An anonymous source I spoke to is very familiar with the wholesaling of ecstasy. “MDMA wholesale prices are lower than they’ve ever been in my experience,” he tells THE FACE. “You can get a kilo [of MDMA] in Holland, if you have the right connections, for less than one euro a gram. I know that from personal conversations.” He added: “Even on the dark web, it’s down to, like, £4,000 a kilo.” To put that into context, the price of a kilo of MDMA was as high as £5,500 at the beginning of last year. The latest data from The Independent Drug Expert Alliance, a network of drug experts, reports that a kilo of MDMA goes for between £3,000 and £8,000 in the UK.

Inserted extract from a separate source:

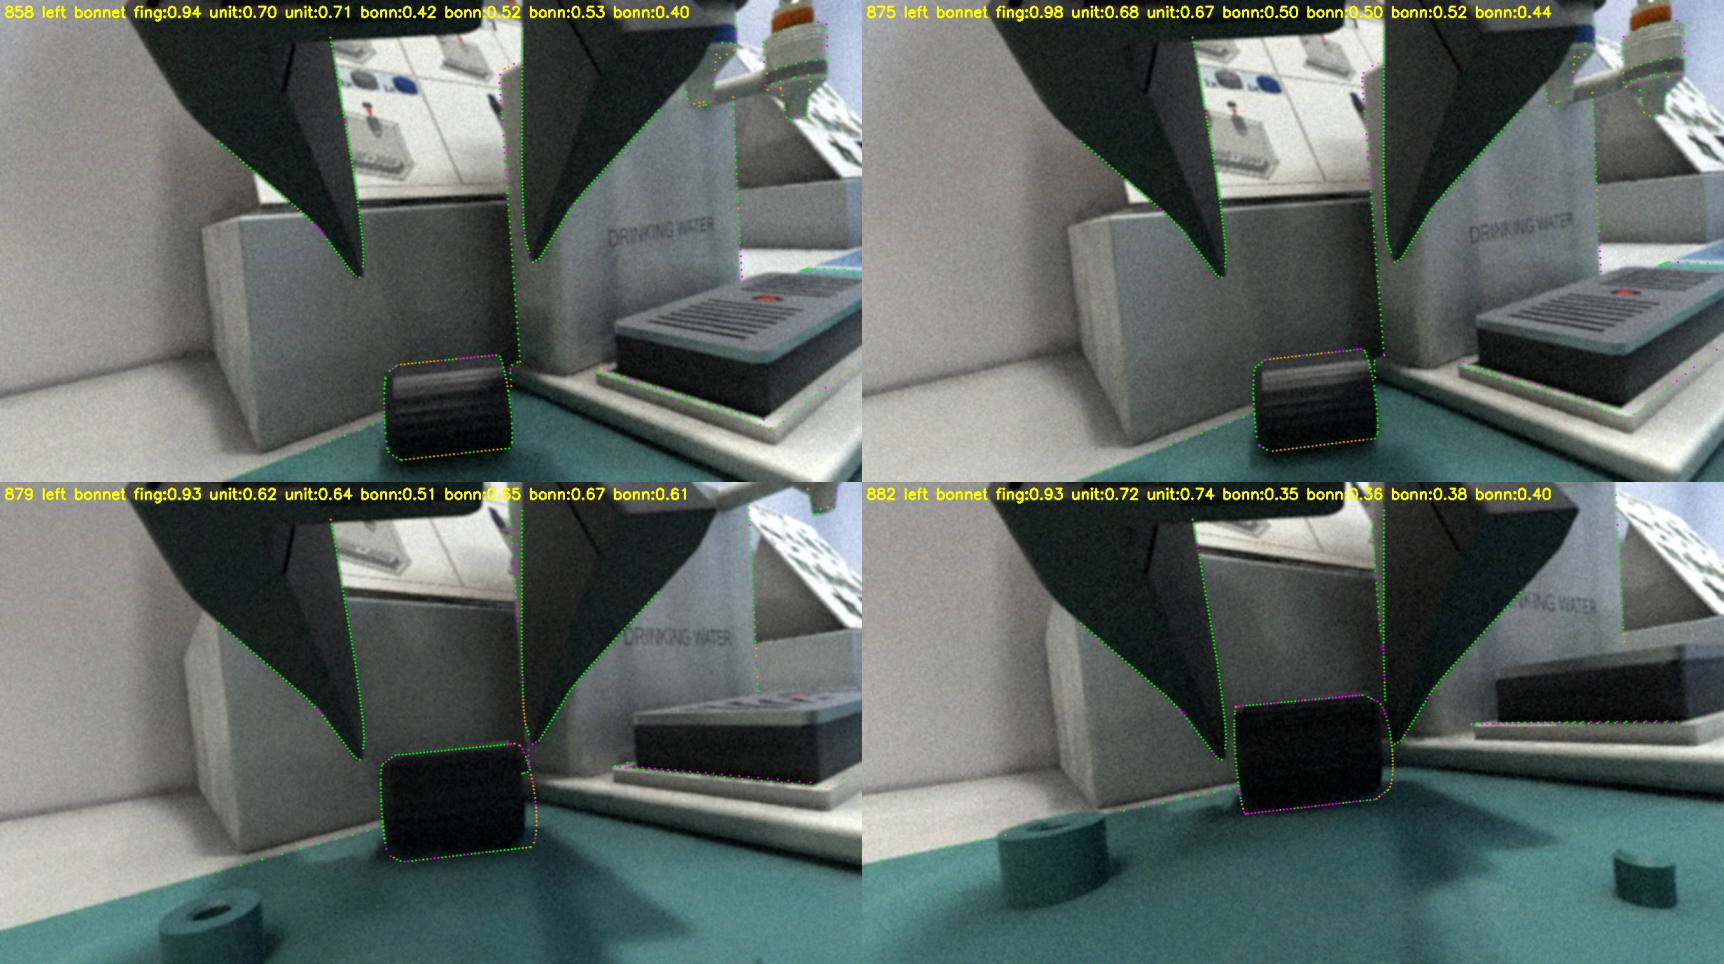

So how much would someone like Huang sell 38,500 pills for? “People will claim [their pills contain] 220mg [of MDMA], but that’s hardly ever the case,” he says. “If you wanted to make a noticeable dose of ecstasy in a pill, you’d probably put 150mg in nowadays. What’s that? Six and a half [pills] in a gram. So you’re making 6,500 pills from a kilo of MDMA and getting that kilo for a oner [£1,000]. You’re going to be selling them at about £3 each.”
The EMCDDA says that an ecstasy tablet across Europe has “a typical MDMA content of 150 to 170mg”. The EMCDDA no longer provide insights specifically for the UK because of Brexit, but last year The Loop said, in a post on X, that the the ecstasy pills they tested at festivals last summer contained an average of 149mg of MDMA. They also report that the average retail (street value, as the police say) cost of a pill can be as low as €4 and as high as €19, but the average is €10. The average retail price of a pill in the UK is £10.
Are pills from makeshift labs safe?
If the pictures of Huang’s operation are anything to go by, there were no hygiene considerations in that operation whatsoever. You’re not going to see people walking around an environment with a pristine white lab coat and a clipboard, that’s for sure. But the real problem with makeshift pill factories is that it’s almost impossible to get the accuracy of dosage right. “There’s an inability, therefore, for consumers to know how much they’re taking,” Power says. That information, of course, is essential if you’re going to take the drug as safely as possible (click here for THE FACE’s guide).
I’m sure there’s a lesson here about how legalising ecstasy would pretty much wipe out most of the harms associated with the party drug, largely because people would have a supply free of contaminants and would know exactly what dosage they’re taking. But, to be honest, I’m thinking too much about that pill press being set up in a kid’s bedroom to preach it.